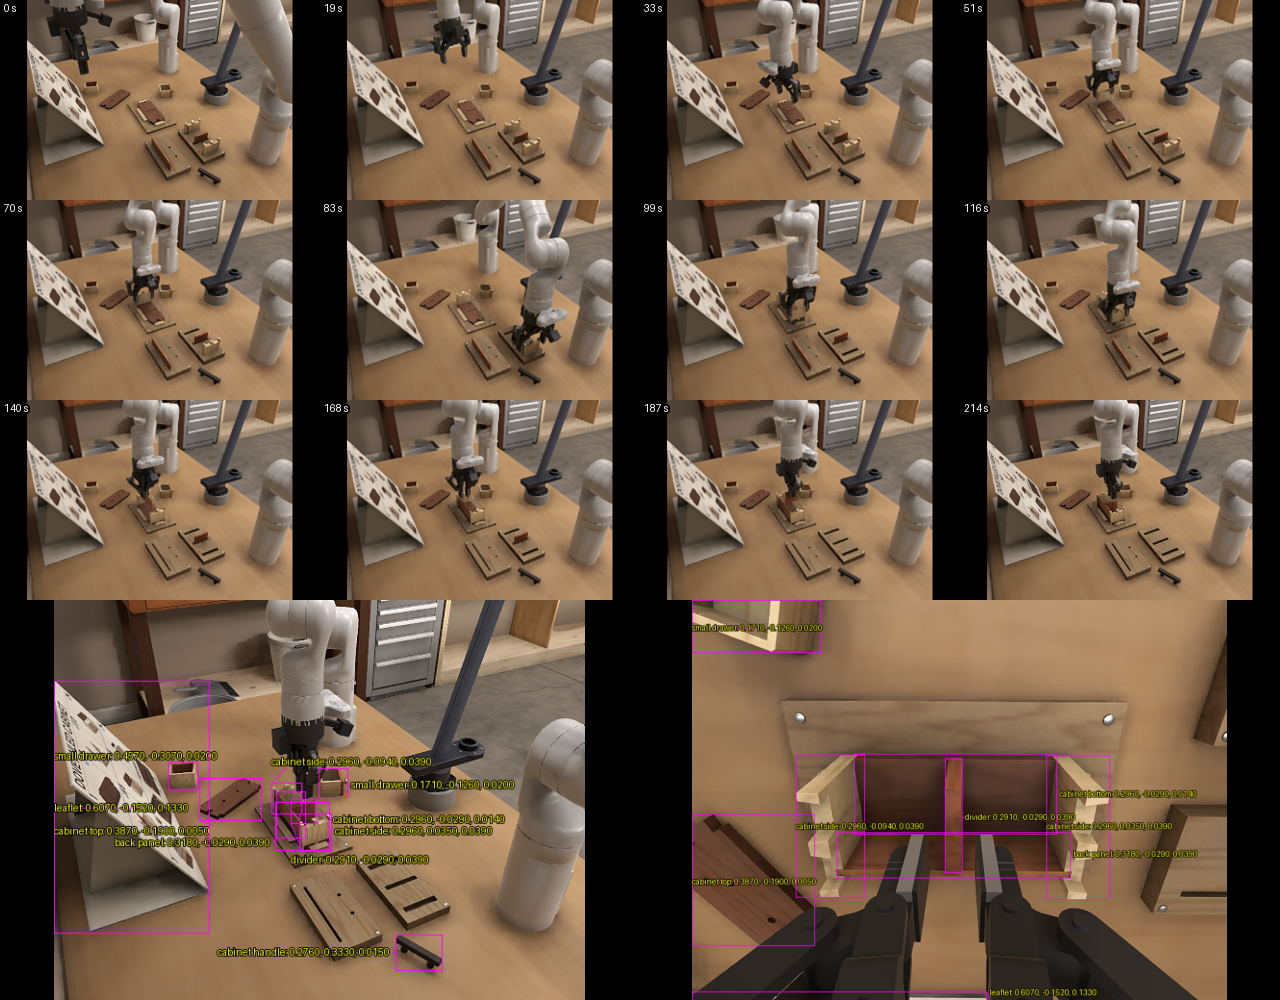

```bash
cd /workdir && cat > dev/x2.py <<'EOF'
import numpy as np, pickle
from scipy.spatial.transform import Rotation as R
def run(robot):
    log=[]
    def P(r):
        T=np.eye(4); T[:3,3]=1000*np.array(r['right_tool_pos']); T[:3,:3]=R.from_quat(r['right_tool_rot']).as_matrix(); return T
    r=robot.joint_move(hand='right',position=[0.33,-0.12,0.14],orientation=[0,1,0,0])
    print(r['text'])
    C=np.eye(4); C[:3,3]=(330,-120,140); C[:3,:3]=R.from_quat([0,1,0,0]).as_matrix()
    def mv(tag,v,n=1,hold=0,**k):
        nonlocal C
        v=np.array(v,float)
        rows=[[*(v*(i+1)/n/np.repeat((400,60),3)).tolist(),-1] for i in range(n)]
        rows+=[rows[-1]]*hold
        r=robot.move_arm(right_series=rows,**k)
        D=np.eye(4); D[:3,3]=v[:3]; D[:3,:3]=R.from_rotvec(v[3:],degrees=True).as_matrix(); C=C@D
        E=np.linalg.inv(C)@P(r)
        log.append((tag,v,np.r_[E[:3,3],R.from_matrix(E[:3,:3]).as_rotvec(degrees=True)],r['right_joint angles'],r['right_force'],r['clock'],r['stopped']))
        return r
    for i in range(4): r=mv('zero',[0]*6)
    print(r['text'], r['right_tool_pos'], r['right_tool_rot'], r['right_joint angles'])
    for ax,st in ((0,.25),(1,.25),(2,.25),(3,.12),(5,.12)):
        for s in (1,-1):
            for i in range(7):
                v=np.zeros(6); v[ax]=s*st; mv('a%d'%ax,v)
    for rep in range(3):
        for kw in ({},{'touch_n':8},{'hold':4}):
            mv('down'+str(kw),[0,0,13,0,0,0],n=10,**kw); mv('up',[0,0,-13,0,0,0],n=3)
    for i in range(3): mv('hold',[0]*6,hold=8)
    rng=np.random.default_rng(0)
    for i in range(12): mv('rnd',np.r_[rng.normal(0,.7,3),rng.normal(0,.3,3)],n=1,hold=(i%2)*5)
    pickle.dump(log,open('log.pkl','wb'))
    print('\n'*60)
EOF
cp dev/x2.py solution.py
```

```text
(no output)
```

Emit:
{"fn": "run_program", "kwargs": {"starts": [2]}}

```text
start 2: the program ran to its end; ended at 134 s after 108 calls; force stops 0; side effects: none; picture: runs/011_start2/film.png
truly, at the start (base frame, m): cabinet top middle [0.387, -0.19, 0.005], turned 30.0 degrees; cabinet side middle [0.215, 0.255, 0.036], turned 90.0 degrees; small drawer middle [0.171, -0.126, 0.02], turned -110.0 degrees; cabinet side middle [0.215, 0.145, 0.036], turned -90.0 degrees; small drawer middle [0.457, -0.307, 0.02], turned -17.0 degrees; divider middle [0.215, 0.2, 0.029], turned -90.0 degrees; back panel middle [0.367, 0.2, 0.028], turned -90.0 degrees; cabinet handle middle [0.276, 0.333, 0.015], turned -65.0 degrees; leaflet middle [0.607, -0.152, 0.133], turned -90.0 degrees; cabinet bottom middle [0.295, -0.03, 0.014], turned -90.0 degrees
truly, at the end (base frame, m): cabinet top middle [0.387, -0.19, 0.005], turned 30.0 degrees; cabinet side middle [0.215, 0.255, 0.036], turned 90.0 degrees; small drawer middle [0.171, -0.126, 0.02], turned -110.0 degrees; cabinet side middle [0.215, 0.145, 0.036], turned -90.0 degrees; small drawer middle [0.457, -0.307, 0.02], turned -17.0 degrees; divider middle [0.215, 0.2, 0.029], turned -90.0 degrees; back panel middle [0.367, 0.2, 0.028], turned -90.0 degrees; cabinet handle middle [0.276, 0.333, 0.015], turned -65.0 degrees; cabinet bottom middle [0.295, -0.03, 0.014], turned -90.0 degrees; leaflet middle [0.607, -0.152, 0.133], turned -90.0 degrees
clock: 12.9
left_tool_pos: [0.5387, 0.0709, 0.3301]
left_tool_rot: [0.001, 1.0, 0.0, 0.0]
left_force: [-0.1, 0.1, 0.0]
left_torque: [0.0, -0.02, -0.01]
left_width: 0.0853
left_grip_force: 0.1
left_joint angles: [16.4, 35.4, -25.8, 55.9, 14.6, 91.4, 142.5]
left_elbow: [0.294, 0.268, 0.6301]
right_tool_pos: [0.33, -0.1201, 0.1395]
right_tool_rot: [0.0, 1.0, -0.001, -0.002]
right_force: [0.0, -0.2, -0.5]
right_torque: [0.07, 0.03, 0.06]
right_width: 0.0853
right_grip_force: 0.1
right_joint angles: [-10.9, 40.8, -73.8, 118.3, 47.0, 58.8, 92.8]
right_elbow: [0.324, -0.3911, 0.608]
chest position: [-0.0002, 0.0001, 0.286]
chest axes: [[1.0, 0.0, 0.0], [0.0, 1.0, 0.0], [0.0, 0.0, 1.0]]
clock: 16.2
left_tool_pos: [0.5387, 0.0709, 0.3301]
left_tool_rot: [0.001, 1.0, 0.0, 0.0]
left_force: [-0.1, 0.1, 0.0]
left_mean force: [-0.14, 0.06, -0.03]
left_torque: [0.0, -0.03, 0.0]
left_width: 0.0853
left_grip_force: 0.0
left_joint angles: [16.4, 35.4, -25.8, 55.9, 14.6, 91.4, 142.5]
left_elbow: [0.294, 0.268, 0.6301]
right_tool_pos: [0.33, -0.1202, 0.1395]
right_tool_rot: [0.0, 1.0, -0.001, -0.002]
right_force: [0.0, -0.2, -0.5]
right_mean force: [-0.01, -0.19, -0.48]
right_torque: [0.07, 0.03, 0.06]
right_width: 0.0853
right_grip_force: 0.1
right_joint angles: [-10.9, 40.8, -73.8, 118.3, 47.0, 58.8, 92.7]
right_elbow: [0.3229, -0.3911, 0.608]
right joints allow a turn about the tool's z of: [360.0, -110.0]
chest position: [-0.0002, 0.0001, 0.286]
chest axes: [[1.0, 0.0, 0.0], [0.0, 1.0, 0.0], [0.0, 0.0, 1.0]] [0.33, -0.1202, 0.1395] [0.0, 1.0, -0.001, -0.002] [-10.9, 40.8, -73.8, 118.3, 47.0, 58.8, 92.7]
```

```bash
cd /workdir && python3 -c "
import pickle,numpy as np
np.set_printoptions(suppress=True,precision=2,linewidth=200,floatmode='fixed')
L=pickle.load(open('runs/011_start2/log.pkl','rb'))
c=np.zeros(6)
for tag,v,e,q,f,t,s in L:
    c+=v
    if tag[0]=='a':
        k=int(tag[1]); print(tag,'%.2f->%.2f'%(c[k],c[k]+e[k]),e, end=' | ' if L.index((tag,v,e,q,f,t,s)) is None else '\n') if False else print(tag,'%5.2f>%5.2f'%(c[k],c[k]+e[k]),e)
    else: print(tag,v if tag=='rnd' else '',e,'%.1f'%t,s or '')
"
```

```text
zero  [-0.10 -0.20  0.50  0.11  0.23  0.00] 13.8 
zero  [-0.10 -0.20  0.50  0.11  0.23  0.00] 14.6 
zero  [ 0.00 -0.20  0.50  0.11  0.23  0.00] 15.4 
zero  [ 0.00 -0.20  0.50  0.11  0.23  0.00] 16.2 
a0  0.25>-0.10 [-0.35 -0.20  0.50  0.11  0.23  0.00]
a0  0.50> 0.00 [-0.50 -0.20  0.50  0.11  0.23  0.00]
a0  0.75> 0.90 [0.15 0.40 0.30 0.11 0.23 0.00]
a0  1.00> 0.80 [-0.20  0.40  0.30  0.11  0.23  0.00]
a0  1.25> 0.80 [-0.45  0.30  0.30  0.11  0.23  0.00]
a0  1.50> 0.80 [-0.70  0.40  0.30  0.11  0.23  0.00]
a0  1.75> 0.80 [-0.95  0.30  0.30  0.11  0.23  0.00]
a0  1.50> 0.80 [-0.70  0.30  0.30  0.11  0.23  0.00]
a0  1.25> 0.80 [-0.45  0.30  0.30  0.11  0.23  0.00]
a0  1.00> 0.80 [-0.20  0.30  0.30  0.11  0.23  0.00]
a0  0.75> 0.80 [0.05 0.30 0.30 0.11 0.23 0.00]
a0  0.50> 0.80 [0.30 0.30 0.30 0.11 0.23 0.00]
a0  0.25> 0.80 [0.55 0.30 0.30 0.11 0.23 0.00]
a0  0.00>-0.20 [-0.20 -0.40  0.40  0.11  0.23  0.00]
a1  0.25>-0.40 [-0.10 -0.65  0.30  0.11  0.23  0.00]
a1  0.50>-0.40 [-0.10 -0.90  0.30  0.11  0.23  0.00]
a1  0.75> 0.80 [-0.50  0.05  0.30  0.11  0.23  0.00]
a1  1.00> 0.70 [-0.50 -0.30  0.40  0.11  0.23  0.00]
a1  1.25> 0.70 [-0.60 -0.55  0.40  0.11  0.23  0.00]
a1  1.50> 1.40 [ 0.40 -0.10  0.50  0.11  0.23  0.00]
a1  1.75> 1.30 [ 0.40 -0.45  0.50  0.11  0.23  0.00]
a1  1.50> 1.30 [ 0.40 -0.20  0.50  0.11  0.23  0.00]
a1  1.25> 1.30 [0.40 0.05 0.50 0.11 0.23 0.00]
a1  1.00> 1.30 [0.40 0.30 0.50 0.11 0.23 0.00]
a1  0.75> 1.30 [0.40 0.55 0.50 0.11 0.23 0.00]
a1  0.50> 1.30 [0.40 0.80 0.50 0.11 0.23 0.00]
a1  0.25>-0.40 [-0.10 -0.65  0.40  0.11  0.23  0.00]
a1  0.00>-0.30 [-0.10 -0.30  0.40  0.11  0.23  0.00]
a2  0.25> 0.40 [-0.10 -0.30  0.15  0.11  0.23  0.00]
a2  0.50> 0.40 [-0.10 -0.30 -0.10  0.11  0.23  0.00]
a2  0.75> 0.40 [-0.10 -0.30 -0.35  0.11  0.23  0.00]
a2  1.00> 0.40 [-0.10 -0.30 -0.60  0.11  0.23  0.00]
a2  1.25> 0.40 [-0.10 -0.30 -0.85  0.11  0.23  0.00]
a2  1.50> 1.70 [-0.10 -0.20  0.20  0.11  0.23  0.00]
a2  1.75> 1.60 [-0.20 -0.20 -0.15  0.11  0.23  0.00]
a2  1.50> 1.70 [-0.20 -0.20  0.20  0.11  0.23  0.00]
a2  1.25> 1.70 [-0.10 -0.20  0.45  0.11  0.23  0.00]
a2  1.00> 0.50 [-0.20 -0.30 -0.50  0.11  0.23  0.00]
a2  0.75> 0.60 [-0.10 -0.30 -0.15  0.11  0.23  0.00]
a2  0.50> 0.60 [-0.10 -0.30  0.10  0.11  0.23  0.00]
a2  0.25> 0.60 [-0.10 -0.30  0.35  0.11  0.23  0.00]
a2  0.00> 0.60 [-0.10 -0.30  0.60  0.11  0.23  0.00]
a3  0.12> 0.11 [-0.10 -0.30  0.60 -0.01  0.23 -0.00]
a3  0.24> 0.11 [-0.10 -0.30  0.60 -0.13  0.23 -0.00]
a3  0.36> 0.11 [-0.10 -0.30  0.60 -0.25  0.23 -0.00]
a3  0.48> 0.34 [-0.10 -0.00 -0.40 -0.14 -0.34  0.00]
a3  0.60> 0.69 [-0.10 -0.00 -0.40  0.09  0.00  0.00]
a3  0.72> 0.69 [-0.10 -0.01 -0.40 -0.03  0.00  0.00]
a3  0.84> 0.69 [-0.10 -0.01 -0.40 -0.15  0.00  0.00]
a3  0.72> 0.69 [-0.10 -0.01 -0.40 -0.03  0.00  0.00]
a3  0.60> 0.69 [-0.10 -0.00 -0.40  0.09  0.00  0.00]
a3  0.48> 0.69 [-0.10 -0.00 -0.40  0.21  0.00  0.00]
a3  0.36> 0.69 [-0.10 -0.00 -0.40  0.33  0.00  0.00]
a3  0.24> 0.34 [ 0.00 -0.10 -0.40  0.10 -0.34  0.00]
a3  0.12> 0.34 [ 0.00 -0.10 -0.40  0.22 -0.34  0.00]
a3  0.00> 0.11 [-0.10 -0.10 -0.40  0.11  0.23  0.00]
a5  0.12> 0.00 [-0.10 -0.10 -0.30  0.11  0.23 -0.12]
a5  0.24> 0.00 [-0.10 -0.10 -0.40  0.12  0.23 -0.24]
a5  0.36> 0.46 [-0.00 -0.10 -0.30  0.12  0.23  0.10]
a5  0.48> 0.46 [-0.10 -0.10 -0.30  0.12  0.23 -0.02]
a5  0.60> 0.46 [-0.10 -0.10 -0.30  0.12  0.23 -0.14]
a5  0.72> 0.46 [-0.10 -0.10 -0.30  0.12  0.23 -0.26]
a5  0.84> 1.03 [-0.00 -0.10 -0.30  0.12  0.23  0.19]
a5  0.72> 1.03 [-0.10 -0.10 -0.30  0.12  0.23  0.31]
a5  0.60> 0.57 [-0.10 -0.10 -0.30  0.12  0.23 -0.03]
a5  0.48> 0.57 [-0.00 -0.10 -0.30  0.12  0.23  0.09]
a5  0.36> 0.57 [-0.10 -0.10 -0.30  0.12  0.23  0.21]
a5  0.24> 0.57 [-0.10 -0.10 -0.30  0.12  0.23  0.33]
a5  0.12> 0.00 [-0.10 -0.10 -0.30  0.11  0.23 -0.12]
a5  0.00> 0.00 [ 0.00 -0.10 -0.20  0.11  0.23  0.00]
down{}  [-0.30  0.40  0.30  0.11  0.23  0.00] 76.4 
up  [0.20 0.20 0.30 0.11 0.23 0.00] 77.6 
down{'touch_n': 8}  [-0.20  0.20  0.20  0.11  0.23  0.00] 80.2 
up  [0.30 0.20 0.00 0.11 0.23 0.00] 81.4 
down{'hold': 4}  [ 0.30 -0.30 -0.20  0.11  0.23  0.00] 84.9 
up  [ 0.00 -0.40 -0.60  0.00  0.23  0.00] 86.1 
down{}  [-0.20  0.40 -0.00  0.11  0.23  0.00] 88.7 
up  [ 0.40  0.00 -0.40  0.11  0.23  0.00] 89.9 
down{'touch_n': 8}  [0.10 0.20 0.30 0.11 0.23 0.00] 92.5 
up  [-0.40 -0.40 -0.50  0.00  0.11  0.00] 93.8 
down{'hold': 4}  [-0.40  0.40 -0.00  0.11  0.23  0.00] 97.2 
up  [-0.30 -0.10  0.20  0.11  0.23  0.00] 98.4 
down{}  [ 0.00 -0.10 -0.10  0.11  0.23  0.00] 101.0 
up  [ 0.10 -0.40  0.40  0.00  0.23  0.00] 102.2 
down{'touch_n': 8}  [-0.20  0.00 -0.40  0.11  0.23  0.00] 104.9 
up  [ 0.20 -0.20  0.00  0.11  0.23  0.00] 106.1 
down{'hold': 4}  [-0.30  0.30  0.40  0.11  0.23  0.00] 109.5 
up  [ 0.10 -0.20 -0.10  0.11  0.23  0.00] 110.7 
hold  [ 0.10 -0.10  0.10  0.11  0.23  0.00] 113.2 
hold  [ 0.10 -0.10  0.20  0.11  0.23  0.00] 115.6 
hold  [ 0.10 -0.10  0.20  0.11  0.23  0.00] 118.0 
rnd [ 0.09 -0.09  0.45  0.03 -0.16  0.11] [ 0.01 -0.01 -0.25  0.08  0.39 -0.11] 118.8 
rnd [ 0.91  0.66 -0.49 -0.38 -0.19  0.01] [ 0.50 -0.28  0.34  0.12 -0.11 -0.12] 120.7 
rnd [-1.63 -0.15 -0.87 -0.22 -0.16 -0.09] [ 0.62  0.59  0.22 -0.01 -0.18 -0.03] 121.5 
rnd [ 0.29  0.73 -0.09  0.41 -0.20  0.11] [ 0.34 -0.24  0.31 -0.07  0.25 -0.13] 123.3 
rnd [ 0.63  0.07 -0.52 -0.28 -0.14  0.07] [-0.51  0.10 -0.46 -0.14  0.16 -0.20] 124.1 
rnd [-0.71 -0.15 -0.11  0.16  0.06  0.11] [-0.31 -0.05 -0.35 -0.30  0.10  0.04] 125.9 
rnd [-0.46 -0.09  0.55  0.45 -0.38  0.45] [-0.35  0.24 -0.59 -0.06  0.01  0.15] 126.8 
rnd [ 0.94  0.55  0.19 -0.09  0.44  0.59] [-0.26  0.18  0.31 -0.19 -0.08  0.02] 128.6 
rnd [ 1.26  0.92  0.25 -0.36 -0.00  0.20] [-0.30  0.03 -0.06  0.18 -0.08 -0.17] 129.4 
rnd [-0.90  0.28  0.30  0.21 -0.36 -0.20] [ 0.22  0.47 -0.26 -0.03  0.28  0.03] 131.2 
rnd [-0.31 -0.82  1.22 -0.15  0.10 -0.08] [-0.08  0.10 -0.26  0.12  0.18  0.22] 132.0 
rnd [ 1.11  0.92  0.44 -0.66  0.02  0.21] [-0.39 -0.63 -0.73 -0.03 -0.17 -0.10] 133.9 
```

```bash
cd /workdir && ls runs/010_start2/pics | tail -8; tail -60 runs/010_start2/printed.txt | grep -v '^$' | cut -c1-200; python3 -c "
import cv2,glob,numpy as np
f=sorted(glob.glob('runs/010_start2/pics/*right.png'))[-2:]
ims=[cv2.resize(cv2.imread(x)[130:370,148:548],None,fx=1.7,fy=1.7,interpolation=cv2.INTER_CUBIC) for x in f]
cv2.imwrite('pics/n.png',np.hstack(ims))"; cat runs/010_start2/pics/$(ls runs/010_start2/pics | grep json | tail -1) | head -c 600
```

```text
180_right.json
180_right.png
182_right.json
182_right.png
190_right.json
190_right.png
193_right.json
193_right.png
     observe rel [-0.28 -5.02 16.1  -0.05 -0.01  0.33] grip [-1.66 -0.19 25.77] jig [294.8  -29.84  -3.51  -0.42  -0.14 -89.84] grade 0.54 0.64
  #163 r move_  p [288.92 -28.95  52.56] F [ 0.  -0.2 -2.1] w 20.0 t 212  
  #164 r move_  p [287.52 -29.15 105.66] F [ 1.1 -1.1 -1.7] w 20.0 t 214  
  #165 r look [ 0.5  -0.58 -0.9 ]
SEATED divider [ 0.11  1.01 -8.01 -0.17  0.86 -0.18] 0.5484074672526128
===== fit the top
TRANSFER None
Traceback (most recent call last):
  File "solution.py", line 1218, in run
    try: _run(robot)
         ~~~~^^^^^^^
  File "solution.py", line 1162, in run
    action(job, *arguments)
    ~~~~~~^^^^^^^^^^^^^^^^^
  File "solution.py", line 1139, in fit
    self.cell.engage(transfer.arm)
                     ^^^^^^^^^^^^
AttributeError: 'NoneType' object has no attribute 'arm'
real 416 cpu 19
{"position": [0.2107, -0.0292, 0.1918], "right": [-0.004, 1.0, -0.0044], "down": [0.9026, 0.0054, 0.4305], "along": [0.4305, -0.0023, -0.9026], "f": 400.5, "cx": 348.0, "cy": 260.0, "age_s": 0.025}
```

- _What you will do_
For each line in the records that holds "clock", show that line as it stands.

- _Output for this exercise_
        log.append((tag,v,np.r_[E[:3,3],R.from_matrix(E[:3,:3]).as_rotvec(degrees=True)],r['right_joint angles'],r['right_force'],r['clock'],r['stopped']))
clock: 12.9
clock: 16.2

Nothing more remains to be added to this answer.